Recently, the Centers for Medicare and Medicaid Services announced a final rule that “strengthens the agency’s ability to stop fraud before it happens by keeping unscrupulous providers out of our federal health insurance programs”. According to CMS, the Program Integrity Enhancements to the Provider Enrollment Process (CMS-6058-FC) aims to reduce a “pay and chase” model for investigating fraud in the federal healthcare program.
CMS hopes to address gaps and vulnerabilities in the provider enrollment system when it comes to identifying bad actors and vendor and owner deception within Medicare, Medicaid, and CHIP. Because of increased compliance standards for uncovering vendor and owner information, as well as previous healthcare affiliations, it is important to have a smarter process for monitoring all your healthcare populations. In this post, we’ll take a look at the new rule from CMS and how it applies to your organization.

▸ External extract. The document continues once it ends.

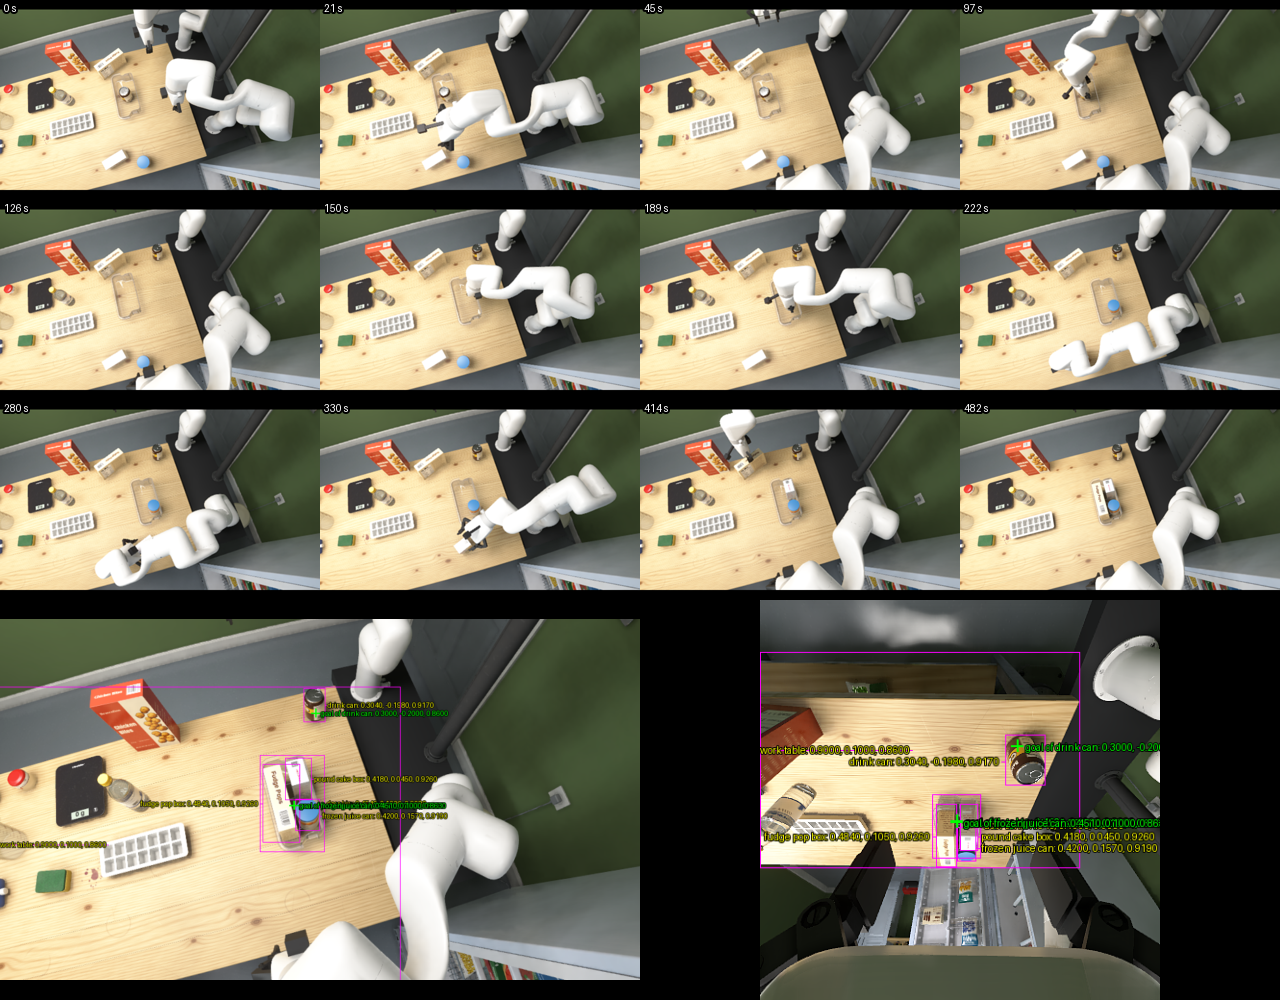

New CMS Revocation and Denial Authorities
CMS and HHS OIG are continually working to reduce fraud, waste, and abuse in federal healthcare programs such as Medicare, Medicaid, CHIP, and more. Providers and suppliers are now more accountable for their relationships with previous sanctioned or revoked individuals or entities under the affiliations authority found in the CMS Medicare and Medicaid Enforcement Announcement.
CMS Definition for an Affiliation
The new “affiliation” term for CMS is considered to be quite broad, applying to both reassignment relationships (§ 424.80) and ownership interest of a healthcare organization.
According to the Centers for Medicare and Medicaid Services (CMS), an affiliation can be defined as the following for providers and suppliers:
- 5% or greater direct or indirect ownership interest (publicly-traded company, mutual fund or other large investment vehicle) that an individual or entity has in another organization.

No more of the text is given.